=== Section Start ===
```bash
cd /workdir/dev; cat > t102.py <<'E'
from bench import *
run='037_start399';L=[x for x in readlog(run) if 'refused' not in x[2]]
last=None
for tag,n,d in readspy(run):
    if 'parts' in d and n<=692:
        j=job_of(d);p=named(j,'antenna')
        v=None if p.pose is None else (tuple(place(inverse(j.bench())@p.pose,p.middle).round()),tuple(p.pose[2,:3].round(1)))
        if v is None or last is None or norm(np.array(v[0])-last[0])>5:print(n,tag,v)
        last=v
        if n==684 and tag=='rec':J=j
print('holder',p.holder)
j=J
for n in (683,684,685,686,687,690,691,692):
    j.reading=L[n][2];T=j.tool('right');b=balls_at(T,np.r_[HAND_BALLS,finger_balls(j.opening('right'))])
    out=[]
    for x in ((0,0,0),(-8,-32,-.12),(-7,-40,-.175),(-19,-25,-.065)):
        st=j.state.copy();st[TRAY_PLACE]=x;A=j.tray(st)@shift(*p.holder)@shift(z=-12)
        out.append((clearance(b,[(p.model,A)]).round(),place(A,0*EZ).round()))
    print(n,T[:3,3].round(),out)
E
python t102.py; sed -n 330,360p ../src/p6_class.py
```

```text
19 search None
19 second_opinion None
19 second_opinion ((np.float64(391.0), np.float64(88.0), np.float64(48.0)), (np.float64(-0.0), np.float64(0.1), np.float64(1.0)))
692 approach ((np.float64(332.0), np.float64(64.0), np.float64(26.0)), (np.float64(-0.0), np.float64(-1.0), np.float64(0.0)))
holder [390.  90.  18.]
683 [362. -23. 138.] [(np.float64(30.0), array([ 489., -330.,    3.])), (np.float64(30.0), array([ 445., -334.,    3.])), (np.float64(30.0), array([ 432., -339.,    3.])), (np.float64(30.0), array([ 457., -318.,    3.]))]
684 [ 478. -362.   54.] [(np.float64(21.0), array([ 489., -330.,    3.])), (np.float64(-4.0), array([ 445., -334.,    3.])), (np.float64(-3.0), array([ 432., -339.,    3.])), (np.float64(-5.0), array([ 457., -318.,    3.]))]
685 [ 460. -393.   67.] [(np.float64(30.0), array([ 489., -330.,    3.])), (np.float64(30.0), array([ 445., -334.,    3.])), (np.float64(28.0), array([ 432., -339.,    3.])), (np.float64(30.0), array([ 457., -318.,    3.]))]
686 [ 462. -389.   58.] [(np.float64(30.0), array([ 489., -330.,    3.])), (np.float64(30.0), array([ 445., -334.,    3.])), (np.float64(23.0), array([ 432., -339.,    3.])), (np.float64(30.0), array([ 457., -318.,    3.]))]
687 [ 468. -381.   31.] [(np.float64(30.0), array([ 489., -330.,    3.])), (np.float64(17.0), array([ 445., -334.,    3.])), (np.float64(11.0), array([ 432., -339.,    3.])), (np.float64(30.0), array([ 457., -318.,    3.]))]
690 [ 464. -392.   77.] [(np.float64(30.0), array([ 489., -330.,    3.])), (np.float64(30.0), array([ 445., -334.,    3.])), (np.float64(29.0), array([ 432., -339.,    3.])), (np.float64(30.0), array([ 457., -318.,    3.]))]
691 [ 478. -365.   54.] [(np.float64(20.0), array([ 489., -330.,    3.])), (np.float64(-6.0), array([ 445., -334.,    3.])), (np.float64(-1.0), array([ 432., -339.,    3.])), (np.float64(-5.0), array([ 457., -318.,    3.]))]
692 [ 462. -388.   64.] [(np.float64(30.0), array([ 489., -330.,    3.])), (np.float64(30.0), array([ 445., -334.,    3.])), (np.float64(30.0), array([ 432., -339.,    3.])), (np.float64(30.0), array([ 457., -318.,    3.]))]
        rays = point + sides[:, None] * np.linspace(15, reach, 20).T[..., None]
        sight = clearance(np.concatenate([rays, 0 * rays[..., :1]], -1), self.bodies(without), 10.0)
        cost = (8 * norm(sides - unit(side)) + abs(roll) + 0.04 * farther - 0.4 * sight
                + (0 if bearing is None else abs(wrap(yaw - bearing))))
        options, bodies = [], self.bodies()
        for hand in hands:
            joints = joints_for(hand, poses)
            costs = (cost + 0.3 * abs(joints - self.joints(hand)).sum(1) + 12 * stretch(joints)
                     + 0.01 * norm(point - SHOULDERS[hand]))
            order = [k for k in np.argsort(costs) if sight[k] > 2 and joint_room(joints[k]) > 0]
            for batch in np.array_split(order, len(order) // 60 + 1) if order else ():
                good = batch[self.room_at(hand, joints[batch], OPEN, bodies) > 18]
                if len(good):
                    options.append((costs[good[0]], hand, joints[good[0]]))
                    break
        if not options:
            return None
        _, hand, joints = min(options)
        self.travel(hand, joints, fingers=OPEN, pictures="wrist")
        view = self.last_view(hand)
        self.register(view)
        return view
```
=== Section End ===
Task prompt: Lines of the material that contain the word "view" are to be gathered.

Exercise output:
        view = self.last_view(hand)
        self.register(view)
        return view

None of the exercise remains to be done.